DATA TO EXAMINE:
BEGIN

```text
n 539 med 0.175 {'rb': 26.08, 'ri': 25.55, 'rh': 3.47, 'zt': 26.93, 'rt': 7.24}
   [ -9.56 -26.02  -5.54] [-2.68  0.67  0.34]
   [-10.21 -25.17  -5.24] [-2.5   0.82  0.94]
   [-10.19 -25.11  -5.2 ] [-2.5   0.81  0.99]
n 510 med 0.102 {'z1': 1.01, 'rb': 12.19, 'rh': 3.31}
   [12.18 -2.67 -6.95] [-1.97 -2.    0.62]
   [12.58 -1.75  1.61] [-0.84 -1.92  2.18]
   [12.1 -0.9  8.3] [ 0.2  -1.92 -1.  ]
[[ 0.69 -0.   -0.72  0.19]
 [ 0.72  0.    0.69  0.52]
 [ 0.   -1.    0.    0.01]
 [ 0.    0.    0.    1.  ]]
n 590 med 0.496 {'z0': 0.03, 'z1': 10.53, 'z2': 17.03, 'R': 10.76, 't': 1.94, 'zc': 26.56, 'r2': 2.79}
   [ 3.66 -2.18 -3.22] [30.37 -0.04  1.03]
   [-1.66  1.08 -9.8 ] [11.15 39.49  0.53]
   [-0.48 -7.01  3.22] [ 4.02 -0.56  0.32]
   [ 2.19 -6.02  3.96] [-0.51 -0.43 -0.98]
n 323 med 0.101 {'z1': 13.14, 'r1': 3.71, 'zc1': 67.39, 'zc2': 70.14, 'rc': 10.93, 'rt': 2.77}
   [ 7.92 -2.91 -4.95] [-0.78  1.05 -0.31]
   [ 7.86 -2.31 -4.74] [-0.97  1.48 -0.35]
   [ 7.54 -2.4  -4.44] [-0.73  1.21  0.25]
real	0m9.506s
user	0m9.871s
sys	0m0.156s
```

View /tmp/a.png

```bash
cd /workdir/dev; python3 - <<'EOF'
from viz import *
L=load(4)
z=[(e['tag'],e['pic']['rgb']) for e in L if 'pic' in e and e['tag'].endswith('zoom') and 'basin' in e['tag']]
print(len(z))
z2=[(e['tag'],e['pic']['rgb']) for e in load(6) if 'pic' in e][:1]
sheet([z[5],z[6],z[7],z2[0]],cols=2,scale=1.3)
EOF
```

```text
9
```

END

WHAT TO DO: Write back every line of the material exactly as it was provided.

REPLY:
```text
n 539 med 0.175 {'rb': 26.08, 'ri': 25.55, 'rh': 3.47, 'zt': 26.93, 'rt': 7.24}
   [ -9.56 -26.02  -5.54] [-2.68  0.67  0.34]
   [-10.21 -25.17  -5.24] [-2.5   0.82  0.94]
   [-10.19 -25.11  -5.2 ] [-2.5   0.81  0.99]
n 510 med 0.102 {'z1': 1.01, 'rb': 12.19, 'rh': 3.31}
   [12.18 -2.67 -6.95] [-1.97 -2.    0.62]
   [12.58 -1.75  1.61] [-0.84 -1.92  2.18]
   [12.1 -0.9  8.3] [ 0.2  -1.92 -1.  ]
[[ 0.69 -0.   -0.72  0.19]
 [ 0.72  0.    0.69  0.52]
 [ 0.   -1.    0.    0.01]
 [ 0.    0.    0.    1.  ]]
n 590 med 0.496 {'z0': 0.03, 'z1': 10.53, 'z2': 17.03, 'R': 10.76, 't': 1.94, 'zc': 26.56, 'r2': 2.79}
   [ 3.66 -2.18 -3.22] [30.37 -0.04  1.03]
   [-1.66  1.08 -9.8 ] [11.15 39.49  0.53]
   [-0.48 -7.01  3.22] [ 4.02 -0.56  0.32]
   [ 2.19 -6.02  3.96] [-0.51 -0.43 -0.98]
n 323 med 0.101 {'z1': 13.14, 'r1': 3.71, 'zc1': 67.39, 'zc2': 70.14, 'rc': 10.93, 'rt': 2.77}
   [ 7.92 -2.91 -4.95] [-0.78  1.05 -0.31]
   [ 7.86 -2.31 -4.74] [-0.97  1.48 -0.35]
   [ 7.54 -2.4  -4.44] [-0.73  1.21  0.25]
real	0m9.506s
user	0m9.871s
sys	0m0.156s
```

View /tmp/a.png

```bash
cd /workdir/dev; python3 - <<'EOF'
from viz import *
L=load(4)
z=[(e['tag'],e['pic']['rgb']) for e in L if 'pic' in e and e['tag'].endswith('zoom') and 'basin' in e['tag']]
print(len(z))
z2=[(e['tag'],e['pic']['rgb']) for e in load(6) if 'pic' in e][:1]
sheet([z[5],z[6],z[7],z2[0]],cols=2,scale=1.3)
EOF
```

```text
9
```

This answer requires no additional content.